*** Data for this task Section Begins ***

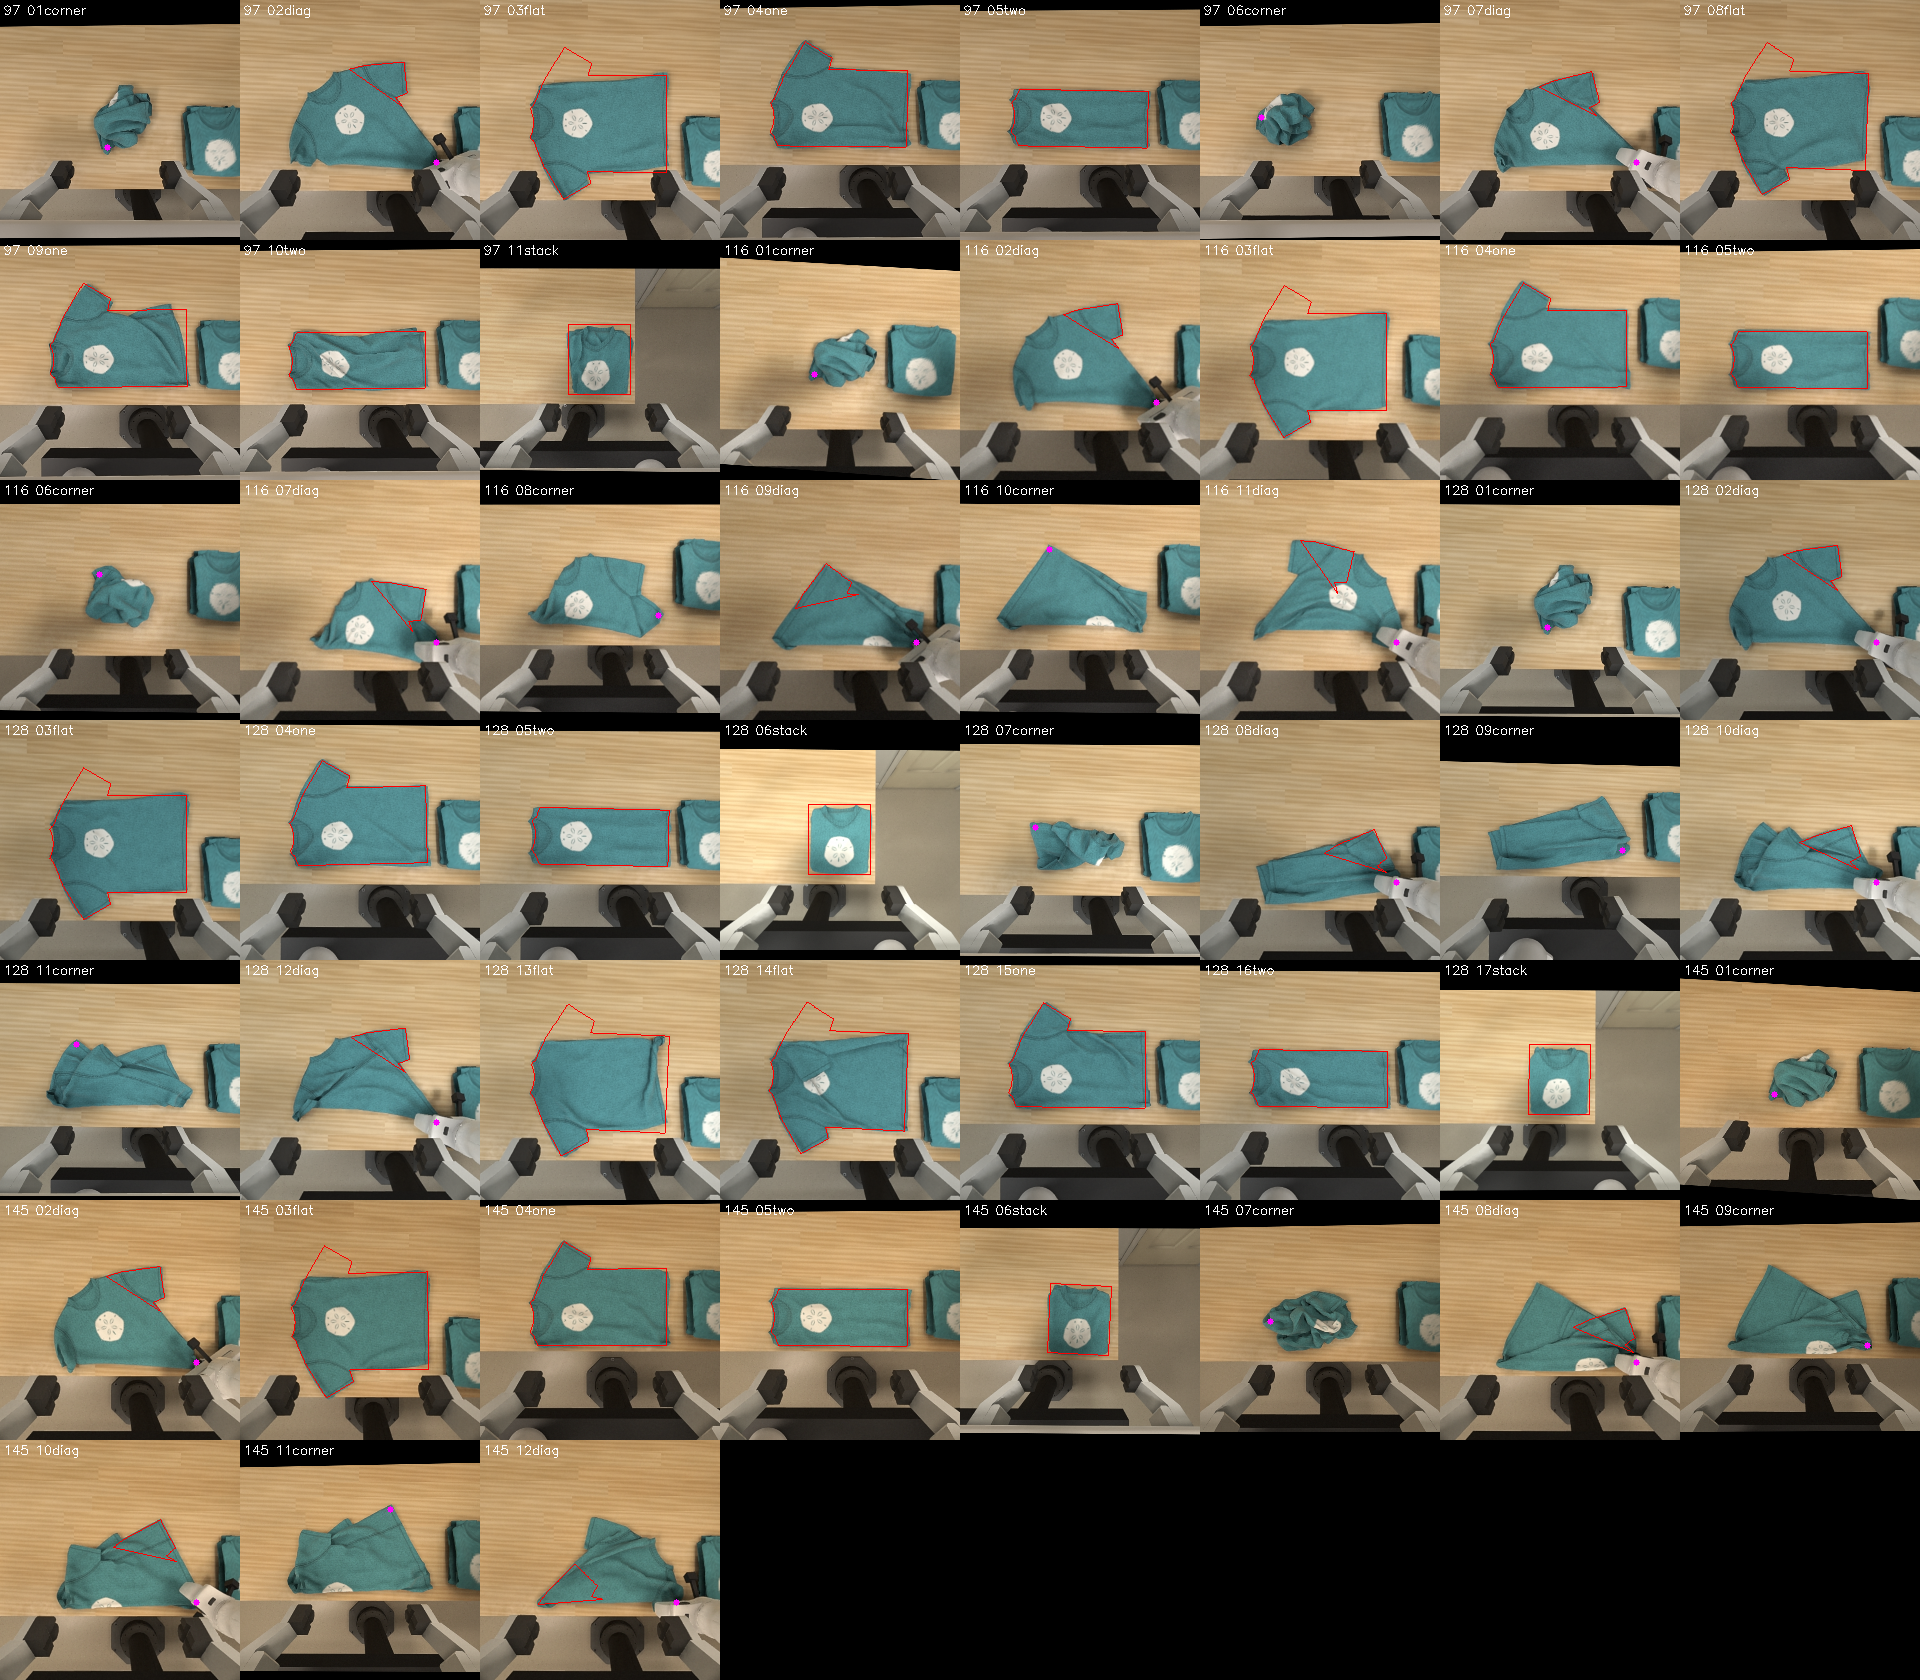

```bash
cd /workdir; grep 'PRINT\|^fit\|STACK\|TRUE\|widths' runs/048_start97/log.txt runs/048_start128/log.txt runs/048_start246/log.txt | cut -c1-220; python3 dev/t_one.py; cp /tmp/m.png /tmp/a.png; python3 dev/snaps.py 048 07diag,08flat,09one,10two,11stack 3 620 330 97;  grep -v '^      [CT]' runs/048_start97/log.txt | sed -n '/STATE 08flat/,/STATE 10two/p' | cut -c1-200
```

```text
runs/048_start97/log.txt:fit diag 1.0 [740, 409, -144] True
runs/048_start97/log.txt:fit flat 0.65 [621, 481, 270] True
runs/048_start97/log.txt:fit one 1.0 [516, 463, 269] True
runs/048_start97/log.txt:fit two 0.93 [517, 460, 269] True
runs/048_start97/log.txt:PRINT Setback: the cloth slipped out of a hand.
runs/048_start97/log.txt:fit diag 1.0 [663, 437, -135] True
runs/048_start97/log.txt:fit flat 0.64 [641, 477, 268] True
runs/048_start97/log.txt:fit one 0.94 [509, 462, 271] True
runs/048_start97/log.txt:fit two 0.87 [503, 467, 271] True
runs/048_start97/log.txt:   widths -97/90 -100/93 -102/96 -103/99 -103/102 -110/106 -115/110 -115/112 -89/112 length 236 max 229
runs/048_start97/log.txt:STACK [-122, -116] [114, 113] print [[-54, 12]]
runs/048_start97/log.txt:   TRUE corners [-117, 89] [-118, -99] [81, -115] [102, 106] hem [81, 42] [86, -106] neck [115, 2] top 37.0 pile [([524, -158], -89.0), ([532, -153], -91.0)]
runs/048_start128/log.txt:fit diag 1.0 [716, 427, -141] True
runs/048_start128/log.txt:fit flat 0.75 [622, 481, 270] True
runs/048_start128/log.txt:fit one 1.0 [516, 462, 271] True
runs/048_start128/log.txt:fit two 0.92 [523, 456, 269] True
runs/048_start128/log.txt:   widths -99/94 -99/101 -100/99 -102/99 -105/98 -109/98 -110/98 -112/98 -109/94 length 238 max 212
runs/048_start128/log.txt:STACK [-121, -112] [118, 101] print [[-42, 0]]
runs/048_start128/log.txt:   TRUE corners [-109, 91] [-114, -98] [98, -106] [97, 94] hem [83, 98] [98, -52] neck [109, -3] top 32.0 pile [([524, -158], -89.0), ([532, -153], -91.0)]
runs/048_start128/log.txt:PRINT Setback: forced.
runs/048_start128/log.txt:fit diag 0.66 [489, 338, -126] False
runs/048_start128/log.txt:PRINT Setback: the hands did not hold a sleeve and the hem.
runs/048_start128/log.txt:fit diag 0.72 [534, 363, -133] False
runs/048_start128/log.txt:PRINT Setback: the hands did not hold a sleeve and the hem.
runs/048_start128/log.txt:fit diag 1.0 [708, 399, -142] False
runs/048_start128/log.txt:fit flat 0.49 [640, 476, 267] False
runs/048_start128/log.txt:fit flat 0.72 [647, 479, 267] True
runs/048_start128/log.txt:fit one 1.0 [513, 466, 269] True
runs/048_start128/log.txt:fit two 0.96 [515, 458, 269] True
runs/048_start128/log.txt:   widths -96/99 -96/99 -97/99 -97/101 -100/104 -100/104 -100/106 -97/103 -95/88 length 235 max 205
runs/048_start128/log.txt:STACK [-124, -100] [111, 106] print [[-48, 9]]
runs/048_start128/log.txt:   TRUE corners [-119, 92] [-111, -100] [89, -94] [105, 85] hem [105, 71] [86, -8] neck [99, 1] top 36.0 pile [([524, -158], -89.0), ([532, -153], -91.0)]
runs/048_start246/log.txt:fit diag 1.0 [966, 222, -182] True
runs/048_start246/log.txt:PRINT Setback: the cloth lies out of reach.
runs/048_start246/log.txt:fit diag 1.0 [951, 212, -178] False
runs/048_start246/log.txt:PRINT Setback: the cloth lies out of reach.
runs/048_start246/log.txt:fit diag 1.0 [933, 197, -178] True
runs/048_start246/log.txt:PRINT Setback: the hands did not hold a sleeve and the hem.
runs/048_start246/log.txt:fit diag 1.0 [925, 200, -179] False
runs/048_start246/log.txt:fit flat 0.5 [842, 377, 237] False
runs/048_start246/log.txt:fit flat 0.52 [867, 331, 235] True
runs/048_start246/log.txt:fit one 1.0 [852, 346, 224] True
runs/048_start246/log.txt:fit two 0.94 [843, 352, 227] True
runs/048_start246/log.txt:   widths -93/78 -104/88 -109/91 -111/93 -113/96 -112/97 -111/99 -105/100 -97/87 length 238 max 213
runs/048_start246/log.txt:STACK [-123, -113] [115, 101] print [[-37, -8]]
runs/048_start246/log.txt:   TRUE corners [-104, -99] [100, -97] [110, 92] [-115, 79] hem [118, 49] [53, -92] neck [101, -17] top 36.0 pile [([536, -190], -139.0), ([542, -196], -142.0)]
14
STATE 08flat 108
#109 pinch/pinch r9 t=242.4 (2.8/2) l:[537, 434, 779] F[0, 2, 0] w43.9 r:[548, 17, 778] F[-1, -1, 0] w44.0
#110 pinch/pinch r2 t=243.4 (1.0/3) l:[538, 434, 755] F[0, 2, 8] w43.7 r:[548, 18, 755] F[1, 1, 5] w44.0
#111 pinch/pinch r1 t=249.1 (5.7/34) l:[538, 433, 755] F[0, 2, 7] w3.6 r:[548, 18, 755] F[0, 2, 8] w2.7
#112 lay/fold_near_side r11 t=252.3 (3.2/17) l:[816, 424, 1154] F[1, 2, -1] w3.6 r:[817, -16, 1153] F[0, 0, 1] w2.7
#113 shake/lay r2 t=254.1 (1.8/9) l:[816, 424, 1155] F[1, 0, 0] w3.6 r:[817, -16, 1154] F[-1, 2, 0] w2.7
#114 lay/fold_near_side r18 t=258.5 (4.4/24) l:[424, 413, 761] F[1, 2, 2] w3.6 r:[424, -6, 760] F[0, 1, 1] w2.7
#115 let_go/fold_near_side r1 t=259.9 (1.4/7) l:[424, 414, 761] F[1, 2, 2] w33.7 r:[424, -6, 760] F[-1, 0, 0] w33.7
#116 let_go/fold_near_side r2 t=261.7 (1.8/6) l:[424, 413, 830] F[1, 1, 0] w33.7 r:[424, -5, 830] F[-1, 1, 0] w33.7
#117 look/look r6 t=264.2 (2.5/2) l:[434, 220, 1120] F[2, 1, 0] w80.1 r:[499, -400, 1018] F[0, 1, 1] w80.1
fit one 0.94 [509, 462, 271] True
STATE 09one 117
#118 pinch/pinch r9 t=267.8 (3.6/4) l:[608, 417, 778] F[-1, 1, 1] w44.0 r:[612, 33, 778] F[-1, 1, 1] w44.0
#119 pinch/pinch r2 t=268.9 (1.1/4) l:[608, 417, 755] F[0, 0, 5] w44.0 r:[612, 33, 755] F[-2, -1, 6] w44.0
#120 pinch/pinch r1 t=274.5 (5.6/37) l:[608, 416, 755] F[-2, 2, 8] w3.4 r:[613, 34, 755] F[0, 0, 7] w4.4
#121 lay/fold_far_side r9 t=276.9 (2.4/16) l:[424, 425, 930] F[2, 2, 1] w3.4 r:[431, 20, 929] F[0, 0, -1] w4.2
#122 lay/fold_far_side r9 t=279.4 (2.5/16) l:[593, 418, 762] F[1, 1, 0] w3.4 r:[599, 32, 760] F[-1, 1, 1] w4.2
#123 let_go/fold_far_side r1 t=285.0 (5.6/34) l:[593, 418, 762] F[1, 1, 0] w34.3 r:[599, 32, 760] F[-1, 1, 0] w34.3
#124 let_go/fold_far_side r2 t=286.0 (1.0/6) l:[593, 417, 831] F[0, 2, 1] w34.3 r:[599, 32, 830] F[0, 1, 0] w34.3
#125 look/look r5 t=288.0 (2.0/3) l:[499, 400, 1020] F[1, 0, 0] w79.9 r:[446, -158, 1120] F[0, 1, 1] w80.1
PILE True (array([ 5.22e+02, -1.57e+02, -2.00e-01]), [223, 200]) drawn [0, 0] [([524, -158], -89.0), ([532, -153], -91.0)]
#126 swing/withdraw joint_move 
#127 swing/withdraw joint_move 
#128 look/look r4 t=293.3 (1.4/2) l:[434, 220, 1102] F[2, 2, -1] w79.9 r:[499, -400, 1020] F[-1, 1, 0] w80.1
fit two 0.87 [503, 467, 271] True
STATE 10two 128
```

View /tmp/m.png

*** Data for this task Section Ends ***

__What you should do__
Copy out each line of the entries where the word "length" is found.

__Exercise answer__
runs/048_start97/log.txt:   widths -97/90 -100/93 -102/96 -103/99 -103/102 -110/106 -115/110 -115/112 -89/112 length 236 max 229
runs/048_start128/log.txt:   widths -99/94 -99/101 -100/99 -102/99 -105/98 -109/98 -110/98 -112/98 -109/94 length 238 max 212
runs/048_start128/log.txt:   widths -96/99 -96/99 -97/99 -97/101 -100/104 -100/104 -100/106 -97/103 -95/88 length 235 max 205
runs/048_start246/log.txt:   widths -93/78 -104/88 -109/91 -111/93 -113/96 -112/97 -111/99 -105/100 -97/87 length 238 max 213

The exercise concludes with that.